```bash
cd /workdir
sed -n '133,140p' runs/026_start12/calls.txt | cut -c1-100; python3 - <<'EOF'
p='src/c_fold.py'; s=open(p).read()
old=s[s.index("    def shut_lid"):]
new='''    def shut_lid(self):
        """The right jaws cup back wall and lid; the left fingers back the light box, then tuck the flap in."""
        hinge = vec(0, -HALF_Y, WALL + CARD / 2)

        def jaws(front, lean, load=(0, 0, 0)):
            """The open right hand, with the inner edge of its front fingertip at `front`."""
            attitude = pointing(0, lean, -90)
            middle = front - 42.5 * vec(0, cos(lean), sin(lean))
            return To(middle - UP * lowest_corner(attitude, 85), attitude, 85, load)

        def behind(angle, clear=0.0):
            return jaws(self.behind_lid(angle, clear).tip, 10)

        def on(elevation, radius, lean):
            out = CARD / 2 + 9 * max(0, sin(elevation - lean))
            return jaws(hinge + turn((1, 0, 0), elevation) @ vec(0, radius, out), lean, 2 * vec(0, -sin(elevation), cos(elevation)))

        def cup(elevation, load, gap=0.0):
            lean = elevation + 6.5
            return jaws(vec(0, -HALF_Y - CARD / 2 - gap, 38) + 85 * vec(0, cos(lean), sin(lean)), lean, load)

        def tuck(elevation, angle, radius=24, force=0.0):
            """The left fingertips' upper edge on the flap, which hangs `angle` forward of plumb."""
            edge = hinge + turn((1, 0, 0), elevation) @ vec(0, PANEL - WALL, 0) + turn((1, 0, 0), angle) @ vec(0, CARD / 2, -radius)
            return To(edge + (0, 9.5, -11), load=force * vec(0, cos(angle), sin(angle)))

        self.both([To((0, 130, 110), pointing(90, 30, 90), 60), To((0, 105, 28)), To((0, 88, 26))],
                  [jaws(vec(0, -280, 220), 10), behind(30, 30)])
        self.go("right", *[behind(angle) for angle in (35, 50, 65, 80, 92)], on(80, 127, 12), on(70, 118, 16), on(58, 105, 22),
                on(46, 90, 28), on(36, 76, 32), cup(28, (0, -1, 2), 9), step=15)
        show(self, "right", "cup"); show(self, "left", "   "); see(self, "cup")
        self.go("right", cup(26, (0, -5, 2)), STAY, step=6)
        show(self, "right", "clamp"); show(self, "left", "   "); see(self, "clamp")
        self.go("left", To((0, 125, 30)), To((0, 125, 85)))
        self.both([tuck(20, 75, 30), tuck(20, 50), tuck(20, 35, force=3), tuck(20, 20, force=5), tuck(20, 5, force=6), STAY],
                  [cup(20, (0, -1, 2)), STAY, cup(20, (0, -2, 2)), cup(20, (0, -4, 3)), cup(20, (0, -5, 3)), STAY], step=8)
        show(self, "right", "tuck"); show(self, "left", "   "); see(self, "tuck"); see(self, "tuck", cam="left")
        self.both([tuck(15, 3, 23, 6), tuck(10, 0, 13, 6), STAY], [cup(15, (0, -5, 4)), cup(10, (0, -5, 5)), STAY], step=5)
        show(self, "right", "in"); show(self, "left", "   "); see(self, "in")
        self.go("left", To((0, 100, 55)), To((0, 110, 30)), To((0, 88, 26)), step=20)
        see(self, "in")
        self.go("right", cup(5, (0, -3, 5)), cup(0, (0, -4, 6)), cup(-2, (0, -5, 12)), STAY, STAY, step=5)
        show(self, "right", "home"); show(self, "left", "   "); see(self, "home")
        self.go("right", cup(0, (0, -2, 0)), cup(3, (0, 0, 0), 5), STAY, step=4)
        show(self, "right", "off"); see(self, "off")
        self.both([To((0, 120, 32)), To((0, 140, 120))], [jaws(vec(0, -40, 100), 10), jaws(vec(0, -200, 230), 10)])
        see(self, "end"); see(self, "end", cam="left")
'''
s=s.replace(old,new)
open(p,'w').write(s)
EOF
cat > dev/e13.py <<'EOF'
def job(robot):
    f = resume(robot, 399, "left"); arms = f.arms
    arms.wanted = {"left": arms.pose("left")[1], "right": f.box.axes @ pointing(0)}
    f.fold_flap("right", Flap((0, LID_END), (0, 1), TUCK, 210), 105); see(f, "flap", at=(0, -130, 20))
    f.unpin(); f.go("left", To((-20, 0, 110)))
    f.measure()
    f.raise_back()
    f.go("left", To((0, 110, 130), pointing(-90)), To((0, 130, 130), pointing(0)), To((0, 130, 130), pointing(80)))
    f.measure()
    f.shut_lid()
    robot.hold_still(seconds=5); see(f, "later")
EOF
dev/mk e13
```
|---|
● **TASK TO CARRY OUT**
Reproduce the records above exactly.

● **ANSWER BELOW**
```bash
cd /workdir
sed -n '133,140p' runs/026_start12/calls.txt | cut -c1-100; python3 - <<'EOF'
p='src/c_fold.py'; s=open(p).read()
old=s[s.index("    def shut_lid"):]
new='''    def shut_lid(self):
        """The right jaws cup back wall and lid; the left fingers back the light box, then tuck the flap in."""
        hinge = vec(0, -HALF_Y, WALL + CARD / 2)

        def jaws(front, lean, load=(0, 0, 0)):
            """The open right hand, with the inner edge of its front fingertip at `front`."""
            attitude = pointing(0, lean, -90)
            middle = front - 42.5 * vec(0, cos(lean), sin(lean))
            return To(middle - UP * lowest_corner(attitude, 85), attitude, 85, load)

        def behind(angle, clear=0.0):
            return jaws(self.behind_lid(angle, clear).tip, 10)

        def on(elevation, radius, lean):
            out = CARD / 2 + 9 * max(0, sin(elevation - lean))
            return jaws(hinge + turn((1, 0, 0), elevation) @ vec(0, radius, out), lean, 2 * vec(0, -sin(elevation), cos(elevation)))

        def cup(elevation, load, gap=0.0):
            lean = elevation + 6.5
            return jaws(vec(0, -HALF_Y - CARD / 2 - gap, 38) + 85 * vec(0, cos(lean), sin(lean)), lean, load)

        def tuck(elevation, angle, radius=24, force=0.0):
            """The left fingertips' upper edge on the flap, which hangs `angle` forward of plumb."""
            edge = hinge + turn((1, 0, 0), elevation) @ vec(0, PANEL - WALL, 0) + turn((1, 0, 0), angle) @ vec(0, CARD / 2, -radius)
            return To(edge + (0, 9.5, -11), load=force * vec(0, cos(angle), sin(angle)))

        self.both([To((0, 130, 110), pointing(90, 30, 90), 60), To((0, 105, 28)), To((0, 88, 26))],
                  [jaws(vec(0, -280, 220), 10), behind(30, 30)])
        self.go("right", *[behind(angle) for angle in (35, 50, 65, 80, 92)], on(80, 127, 12), on(70, 118, 16), on(58, 105, 22),
                on(46, 90, 28), on(36, 76, 32), cup(28, (0, -1, 2), 9), step=15)
        show(self, "right", "cup"); show(self, "left", "   "); see(self, "cup")
        self.go("right", cup(26, (0, -5, 2)), STAY, step=6)
        show(self, "right", "clamp"); show(self, "left", "   "); see(self, "clamp")
        self.go("left", To((0, 125, 30)), To((0, 125, 85)))
        self.both([tuck(20, 75, 30), tuck(20, 50), tuck(20, 35, force=3), tuck(20, 20, force=5), tuck(20, 5, force=6), STAY],
                  [cup(20, (0, -1, 2)), STAY, cup(20, (0, -2, 2)), cup(20, (0, -4, 3)), cup(20, (0, -5, 3)), STAY], step=8)
        show(self, "right", "tuck"); show(self, "left", "   "); see(self, "tuck"); see(self, "tuck", cam="left")
        self.both([tuck(15, 3, 23, 6), tuck(10, 0, 13, 6), STAY], [cup(15, (0, -5, 4)), cup(10, (0, -5, 5)), STAY], step=5)
        show(self, "right", "in"); show(self, "left", "   "); see(self, "in")
        self.go("left", To((0, 100, 55)), To((0, 110, 30)), To((0, 88, 26)), step=20)
        see(self, "in")
        self.go("right", cup(5, (0, -3, 5)), cup(0, (0, -4, 6)), cup(-2, (0, -5, 12)), STAY, STAY, step=5)
        show(self, "right", "home"); show(self, "left", "   "); see(self, "home")
        self.go("right", cup(0, (0, -2, 0)), cup(3, (0, 0, 0), 5), STAY, step=4)
        show(self, "right", "off"); see(self, "off")
        self.both([To((0, 120, 32)), To((0, 140, 120))], [jaws(vec(0, -40, 100), 10), jaws(vec(0, -200, 230), 10)])
        see(self, "end"); see(self, "end", cam="left")
'''
s=s.replace(old,new)
open(p,'w').write(s)
EOF
cat > dev/e13.py <<'EOF'
def job(robot):
    f = resume(robot, 399, "left"); arms = f.arms
    arms.wanted = {"left": arms.pose("left")[1], "right": f.box.axes @ pointing(0)}
    f.fold_flap("right", Flap((0, LID_END), (0, 1), TUCK, 210), 105); see(f, "flap", at=(0, -130, 20))
    f.unpin(); f.go("left", To((-20, 0, 110)))
    f.measure()
    f.raise_back()
    f.go("left", To((0, 110, 130), pointing(-90)), To((0, 130, 130), pointing(0)), To((0, 130, 130), pointing(80)))
    f.measure()
    f.shut_lid()
    robot.hold_still(seconds=5); see(f, "later")
EOF
dev/mk e13
```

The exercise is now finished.